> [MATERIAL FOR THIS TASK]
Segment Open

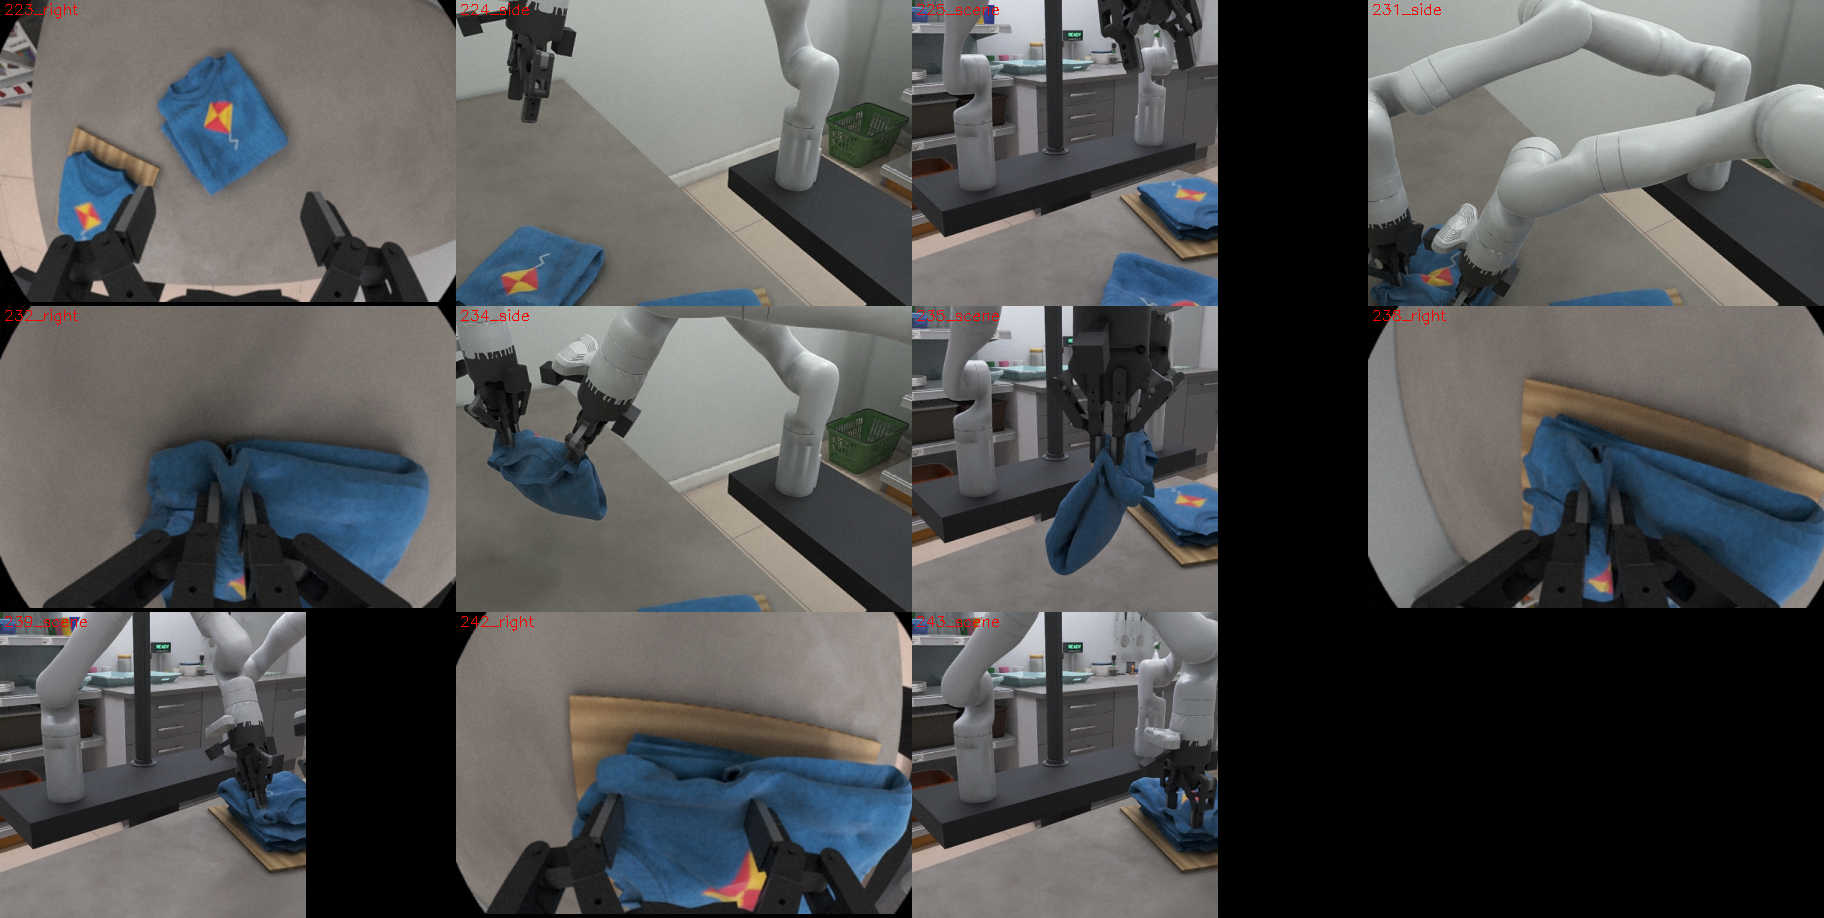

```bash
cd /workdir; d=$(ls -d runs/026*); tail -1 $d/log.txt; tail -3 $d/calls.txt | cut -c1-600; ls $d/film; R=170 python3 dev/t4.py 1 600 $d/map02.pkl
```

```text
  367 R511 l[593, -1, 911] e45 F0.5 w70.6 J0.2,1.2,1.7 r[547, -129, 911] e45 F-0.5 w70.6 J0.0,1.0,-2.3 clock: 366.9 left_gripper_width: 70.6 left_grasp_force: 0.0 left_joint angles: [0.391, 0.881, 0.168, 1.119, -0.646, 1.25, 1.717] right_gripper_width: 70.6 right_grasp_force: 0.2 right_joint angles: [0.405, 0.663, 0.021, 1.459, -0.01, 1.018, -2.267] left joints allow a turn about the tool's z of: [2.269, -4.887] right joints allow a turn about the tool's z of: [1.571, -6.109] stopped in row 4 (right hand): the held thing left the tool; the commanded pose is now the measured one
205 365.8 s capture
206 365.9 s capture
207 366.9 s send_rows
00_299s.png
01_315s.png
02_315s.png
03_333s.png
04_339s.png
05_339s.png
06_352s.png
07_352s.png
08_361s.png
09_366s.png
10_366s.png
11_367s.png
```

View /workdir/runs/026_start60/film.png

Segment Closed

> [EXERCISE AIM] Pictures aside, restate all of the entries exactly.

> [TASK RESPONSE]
```bash
cd /workdir; d=$(ls -d runs/026*); tail -1 $d/log.txt; tail -3 $d/calls.txt | cut -c1-600; ls $d/film; R=170 python3 dev/t4.py 1 600 $d/map02.pkl
```

```text
  367 R511 l[593, -1, 911] e45 F0.5 w70.6 J0.2,1.2,1.7 r[547, -129, 911] e45 F-0.5 w70.6 J0.0,1.0,-2.3 clock: 366.9 left_gripper_width: 70.6 left_grasp_force: 0.0 left_joint angles: [0.391, 0.881, 0.168, 1.119, -0.646, 1.25, 1.717] right_gripper_width: 70.6 right_grasp_force: 0.2 right_joint angles: [0.405, 0.663, 0.021, 1.459, -0.01, 1.018, -2.267] left joints allow a turn about the tool's z of: [2.269, -4.887] right joints allow a turn about the tool's z of: [1.571, -6.109] stopped in row 4 (right hand): the held thing left the tool; the commanded pose is now the measured one
205 365.8 s capture
206 365.9 s capture
207 366.9 s send_rows
00_299s.png
01_315s.png
02_315s.png
03_333s.png
04_339s.png
05_339s.png
06_352s.png
07_352s.png
08_361s.png
09_366s.png
10_366s.png
11_367s.png
```

View /workdir/runs/026_start60/film.png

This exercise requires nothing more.